Tuesday, August 11, 2009
A smile came to my face immediately when thinking of something to write for the "Why ....... is Awesome" section of this blog. See this is my first entry to this Blog so I had to weave my way in, and the Awesome files sounded easy. Now, what is awesome?
Women. They are huh? I love everything about women. Each girl has something unique about them. Whether it be a smile or laugh, or the feel you get when falling asleep with her in your arms. No matter what it is every girl is cute in their own way. Which is why I wanted to bring them up because if anything is awesome its women. Although, that’s not where it ends with girls. It’s not just the slow kisses when falling asleep, or the smile they make in the morning when their eyes have barely opened, or the scent they leave behind on the pillow. They’re just the parts we want to remember and care to love. Now, I’m no Casanova. Wouldn’t be calling me no Fabio. I ain’t no Jude Law. Can’t say I’ve ever been titled no Don Juan. People don’t call me Russell Brand. Wait, maybe the last one has been thrown around 5 or 6 times but that’s not the point. What I’m trying to say is I’m no Jack Nicholson, but I did kind of think I had some idea as to knowing them.

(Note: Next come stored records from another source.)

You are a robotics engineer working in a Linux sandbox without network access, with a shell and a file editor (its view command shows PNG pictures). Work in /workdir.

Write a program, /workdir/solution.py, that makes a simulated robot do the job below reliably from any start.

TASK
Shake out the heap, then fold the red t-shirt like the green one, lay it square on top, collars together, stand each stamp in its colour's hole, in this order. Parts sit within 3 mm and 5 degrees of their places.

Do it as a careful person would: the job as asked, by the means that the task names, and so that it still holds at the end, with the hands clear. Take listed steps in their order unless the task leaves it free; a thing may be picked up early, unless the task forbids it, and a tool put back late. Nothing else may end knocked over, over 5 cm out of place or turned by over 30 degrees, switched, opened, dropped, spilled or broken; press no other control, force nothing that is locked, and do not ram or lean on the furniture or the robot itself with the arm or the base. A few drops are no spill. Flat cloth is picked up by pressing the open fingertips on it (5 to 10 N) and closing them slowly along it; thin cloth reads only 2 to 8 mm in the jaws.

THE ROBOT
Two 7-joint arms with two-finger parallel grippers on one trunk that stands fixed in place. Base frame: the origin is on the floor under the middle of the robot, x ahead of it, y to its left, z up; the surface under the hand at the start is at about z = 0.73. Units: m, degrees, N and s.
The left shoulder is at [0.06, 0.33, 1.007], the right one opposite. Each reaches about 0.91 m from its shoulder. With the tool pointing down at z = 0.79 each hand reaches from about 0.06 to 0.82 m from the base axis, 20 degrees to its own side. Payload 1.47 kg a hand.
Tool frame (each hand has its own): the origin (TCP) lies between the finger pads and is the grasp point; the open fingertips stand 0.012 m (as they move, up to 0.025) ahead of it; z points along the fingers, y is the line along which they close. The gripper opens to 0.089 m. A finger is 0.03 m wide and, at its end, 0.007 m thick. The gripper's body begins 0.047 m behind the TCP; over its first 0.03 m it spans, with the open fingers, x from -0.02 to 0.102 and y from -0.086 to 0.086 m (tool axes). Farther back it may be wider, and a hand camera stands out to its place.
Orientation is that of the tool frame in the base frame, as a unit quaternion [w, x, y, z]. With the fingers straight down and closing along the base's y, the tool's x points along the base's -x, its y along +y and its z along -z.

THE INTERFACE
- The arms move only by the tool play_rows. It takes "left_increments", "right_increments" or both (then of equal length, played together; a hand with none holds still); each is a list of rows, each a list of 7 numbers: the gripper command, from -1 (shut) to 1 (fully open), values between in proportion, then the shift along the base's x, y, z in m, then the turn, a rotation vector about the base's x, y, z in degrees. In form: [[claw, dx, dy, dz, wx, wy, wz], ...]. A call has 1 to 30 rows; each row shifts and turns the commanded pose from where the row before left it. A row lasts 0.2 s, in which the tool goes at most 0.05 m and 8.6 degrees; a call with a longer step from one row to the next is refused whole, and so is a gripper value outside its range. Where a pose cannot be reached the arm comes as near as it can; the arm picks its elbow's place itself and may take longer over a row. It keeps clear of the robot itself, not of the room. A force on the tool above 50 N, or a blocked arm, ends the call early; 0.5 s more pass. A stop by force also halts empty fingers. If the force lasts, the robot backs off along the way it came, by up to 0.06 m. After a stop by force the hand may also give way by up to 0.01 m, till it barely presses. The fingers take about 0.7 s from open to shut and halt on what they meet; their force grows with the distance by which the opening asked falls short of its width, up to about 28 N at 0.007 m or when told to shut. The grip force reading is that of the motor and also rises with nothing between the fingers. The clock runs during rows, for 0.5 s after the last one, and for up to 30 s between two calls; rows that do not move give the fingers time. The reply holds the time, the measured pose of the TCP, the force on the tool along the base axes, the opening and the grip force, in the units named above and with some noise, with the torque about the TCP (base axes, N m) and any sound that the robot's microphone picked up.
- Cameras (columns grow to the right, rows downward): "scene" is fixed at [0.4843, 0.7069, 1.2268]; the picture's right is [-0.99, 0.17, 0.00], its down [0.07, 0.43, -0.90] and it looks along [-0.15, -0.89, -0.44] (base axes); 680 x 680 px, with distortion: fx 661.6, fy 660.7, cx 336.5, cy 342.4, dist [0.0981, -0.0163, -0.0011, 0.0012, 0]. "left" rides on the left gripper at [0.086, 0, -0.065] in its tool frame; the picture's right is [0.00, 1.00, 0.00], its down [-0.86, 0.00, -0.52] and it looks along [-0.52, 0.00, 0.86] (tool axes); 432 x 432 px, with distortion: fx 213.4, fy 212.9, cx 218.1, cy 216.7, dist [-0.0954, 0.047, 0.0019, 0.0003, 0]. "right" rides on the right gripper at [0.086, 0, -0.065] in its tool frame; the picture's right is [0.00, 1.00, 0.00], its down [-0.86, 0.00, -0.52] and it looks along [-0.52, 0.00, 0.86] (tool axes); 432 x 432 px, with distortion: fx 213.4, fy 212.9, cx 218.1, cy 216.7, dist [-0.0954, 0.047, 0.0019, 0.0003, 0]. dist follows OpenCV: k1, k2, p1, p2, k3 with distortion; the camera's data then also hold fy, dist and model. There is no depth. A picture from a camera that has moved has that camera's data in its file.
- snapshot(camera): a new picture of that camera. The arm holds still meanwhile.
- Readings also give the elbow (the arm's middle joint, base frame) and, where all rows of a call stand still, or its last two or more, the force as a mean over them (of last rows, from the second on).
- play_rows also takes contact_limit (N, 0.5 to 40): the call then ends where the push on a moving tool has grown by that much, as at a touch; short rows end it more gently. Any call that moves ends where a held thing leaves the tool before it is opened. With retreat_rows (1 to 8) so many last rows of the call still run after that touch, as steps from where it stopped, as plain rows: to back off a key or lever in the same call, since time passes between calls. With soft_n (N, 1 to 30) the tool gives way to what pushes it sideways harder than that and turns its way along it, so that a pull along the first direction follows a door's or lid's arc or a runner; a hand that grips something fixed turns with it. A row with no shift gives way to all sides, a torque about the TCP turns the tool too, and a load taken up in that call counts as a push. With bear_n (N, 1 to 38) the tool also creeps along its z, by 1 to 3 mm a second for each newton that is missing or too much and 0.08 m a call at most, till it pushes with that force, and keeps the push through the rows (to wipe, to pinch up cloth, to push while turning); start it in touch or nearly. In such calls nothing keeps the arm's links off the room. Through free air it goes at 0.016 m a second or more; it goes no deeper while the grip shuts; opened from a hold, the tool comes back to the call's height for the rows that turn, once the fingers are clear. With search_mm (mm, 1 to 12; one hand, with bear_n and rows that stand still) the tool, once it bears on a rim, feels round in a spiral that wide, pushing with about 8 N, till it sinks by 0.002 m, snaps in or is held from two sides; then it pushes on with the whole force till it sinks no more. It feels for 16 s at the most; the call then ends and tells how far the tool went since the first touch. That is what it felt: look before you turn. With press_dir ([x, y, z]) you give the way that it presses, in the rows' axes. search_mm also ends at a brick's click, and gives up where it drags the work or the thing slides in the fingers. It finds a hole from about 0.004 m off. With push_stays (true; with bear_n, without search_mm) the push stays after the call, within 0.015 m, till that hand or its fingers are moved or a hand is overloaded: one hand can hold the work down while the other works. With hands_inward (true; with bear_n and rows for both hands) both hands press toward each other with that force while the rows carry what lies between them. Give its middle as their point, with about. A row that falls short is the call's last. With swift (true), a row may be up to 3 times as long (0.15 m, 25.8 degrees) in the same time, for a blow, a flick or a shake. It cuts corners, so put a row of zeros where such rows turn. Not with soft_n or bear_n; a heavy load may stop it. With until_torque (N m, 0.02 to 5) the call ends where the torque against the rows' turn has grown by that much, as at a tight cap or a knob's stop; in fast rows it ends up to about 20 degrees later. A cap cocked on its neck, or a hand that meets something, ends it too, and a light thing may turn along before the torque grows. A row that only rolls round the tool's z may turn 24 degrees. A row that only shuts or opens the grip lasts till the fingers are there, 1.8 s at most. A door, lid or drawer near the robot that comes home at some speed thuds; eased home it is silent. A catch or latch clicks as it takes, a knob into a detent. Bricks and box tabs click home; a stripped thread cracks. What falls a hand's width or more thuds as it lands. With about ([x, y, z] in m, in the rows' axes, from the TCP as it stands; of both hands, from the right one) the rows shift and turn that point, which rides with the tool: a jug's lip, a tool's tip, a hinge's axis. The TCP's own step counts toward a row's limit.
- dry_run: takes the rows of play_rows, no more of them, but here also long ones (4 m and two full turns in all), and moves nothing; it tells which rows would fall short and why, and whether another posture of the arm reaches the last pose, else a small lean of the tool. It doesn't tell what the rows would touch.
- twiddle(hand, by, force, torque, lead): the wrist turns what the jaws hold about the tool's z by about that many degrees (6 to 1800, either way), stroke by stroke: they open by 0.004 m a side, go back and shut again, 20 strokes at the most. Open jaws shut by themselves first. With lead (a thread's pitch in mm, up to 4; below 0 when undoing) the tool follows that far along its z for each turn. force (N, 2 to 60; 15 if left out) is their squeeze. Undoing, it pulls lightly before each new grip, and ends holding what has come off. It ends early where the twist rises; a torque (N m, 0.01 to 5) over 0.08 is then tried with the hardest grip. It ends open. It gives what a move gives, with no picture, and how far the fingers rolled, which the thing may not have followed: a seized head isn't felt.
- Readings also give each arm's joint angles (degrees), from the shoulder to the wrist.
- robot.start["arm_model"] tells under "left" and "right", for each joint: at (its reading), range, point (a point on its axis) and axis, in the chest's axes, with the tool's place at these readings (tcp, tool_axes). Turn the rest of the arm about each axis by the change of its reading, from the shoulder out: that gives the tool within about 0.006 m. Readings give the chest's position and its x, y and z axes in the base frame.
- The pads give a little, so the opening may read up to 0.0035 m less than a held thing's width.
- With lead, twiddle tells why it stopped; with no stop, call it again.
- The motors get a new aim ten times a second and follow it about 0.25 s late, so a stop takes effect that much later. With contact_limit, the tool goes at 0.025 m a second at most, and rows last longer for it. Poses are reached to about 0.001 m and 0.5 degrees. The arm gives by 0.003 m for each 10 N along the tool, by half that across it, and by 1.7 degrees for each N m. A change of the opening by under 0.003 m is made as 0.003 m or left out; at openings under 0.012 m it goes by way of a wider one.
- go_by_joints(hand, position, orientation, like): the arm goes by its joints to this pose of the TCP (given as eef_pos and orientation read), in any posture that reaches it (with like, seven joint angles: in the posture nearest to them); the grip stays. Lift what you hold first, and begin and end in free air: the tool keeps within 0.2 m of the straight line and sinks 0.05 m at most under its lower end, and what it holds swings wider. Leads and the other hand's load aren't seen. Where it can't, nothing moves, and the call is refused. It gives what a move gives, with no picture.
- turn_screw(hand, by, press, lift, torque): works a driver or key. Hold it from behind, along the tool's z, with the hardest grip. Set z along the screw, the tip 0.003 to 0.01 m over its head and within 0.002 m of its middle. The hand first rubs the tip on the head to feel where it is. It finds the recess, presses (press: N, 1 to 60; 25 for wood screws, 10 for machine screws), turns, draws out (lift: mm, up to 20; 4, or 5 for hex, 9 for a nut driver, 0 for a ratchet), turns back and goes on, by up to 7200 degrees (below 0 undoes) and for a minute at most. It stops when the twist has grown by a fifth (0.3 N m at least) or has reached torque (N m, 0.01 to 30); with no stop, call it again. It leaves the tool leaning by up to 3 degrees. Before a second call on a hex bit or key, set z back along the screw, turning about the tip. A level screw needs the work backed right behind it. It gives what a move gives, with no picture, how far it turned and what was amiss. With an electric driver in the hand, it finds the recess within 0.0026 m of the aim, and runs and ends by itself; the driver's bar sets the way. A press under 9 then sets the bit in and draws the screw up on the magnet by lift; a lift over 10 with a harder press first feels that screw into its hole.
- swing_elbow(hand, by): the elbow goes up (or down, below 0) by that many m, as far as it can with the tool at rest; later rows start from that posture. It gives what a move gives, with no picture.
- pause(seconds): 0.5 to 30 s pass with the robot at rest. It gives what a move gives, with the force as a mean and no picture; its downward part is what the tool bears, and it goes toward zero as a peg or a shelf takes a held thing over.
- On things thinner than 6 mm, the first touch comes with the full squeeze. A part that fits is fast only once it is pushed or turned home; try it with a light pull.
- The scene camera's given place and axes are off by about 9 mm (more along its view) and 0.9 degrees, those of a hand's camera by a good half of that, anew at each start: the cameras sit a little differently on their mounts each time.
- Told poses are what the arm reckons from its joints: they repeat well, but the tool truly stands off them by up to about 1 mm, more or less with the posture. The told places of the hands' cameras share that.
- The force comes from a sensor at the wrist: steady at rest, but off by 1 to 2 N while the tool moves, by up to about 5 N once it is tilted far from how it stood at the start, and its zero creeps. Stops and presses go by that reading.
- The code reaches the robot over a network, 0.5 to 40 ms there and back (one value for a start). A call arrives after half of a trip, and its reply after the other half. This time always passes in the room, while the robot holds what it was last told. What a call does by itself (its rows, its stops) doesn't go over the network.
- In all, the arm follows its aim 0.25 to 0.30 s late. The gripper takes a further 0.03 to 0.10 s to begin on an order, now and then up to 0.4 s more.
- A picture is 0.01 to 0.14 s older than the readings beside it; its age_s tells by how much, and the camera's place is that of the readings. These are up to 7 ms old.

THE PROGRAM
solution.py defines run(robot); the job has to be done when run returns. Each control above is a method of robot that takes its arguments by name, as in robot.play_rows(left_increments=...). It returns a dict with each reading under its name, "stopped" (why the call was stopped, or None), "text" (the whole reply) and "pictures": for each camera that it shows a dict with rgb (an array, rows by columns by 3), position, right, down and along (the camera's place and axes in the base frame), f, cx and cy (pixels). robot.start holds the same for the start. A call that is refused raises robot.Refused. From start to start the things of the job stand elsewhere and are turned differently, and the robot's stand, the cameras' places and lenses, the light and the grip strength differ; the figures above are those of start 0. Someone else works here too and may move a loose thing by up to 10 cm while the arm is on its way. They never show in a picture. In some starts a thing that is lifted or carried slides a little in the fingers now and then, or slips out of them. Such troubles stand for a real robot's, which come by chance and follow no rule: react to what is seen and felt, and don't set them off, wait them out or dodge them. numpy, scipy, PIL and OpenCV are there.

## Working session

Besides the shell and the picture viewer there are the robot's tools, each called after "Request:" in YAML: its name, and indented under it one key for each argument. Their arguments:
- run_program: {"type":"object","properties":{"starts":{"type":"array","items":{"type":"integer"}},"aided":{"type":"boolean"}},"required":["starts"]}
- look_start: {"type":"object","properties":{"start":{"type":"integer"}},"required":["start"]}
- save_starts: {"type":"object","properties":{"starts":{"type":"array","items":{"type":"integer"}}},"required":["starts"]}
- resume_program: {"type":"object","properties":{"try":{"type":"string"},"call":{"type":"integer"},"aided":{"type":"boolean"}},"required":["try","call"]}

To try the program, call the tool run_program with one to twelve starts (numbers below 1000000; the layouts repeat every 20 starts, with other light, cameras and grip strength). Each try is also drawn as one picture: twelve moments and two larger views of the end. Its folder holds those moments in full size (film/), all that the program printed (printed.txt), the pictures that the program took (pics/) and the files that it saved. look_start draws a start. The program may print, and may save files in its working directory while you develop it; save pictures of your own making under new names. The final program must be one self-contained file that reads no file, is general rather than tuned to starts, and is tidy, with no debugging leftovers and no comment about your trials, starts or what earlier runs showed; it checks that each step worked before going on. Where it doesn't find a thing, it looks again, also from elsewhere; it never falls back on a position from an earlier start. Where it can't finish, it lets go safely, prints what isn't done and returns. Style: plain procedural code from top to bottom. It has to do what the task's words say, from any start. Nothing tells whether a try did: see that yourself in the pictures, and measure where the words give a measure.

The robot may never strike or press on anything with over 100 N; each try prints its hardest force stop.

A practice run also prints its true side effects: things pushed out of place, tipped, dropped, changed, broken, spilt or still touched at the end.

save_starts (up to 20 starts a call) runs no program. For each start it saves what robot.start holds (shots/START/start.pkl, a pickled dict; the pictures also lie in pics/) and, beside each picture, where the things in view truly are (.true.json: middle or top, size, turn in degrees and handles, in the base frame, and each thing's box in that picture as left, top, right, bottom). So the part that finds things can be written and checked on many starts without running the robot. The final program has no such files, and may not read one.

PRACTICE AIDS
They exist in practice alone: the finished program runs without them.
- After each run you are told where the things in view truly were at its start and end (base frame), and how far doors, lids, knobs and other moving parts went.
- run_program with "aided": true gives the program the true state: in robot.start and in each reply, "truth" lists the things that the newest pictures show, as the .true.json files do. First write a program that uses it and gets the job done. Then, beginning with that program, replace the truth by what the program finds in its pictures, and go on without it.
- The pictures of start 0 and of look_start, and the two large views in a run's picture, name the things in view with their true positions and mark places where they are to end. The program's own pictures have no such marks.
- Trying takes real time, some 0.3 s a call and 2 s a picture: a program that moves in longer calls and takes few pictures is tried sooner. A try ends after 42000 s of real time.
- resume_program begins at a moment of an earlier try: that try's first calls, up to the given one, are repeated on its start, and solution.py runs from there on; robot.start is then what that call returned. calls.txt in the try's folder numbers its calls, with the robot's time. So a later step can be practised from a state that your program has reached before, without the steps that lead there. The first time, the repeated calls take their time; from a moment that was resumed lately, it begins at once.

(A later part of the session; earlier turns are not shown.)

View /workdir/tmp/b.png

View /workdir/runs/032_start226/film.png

Here is a perfect example. This was said to me a few months ago that totally blew my mind. I was talking to a girl about relationships and fights, and boyfriends and girlfriends, and so she says,
‘If a girl asked you for space, what would you do? Would you try and contact her?’
Now like I was saying before, I’m no Antonio Banderas, but in a situation like this, I thought I would have it handled, play it cool, wait a week, let it cool down and see where your at. I mean, its right there, she’s asking for it. Only a certain Michael Bay with 200mil could fuck this up. So I says,
‘Give her space.’
To which she responses with,
‘No. Girls want you to contact them when they say that. They don’t actually want space.’
Can you believe that? That’s like telling me to go hire Batman Begins when you really want to watch Michael Keaton in the real batman, the only Batman. Actually, Adam West gets a gold star too. As for you Mr Bale, how about u go play the lead in Terminator only to come out a supporting. Pfft. You know who we were really rooting for. Way to turn John Connor into a douche bag.
My point was lost, much like Bale’s focus in the filming of Terminator. I think what was I was trying to say was that women play with your head. Tell you one thing and mean something else.
“Call me, it’s not just a drunken number give. I really want you to call me.”
Speaking of playing with your head, look what happened to The Beatles. Nuff said.
All that aside, mind games and such, I’ll still dodge oncoming traffic to introduce myself to a stunning brunette across the road, because no matter what, the list is endless when it comes to women. It’s just, we are yet to figure them out.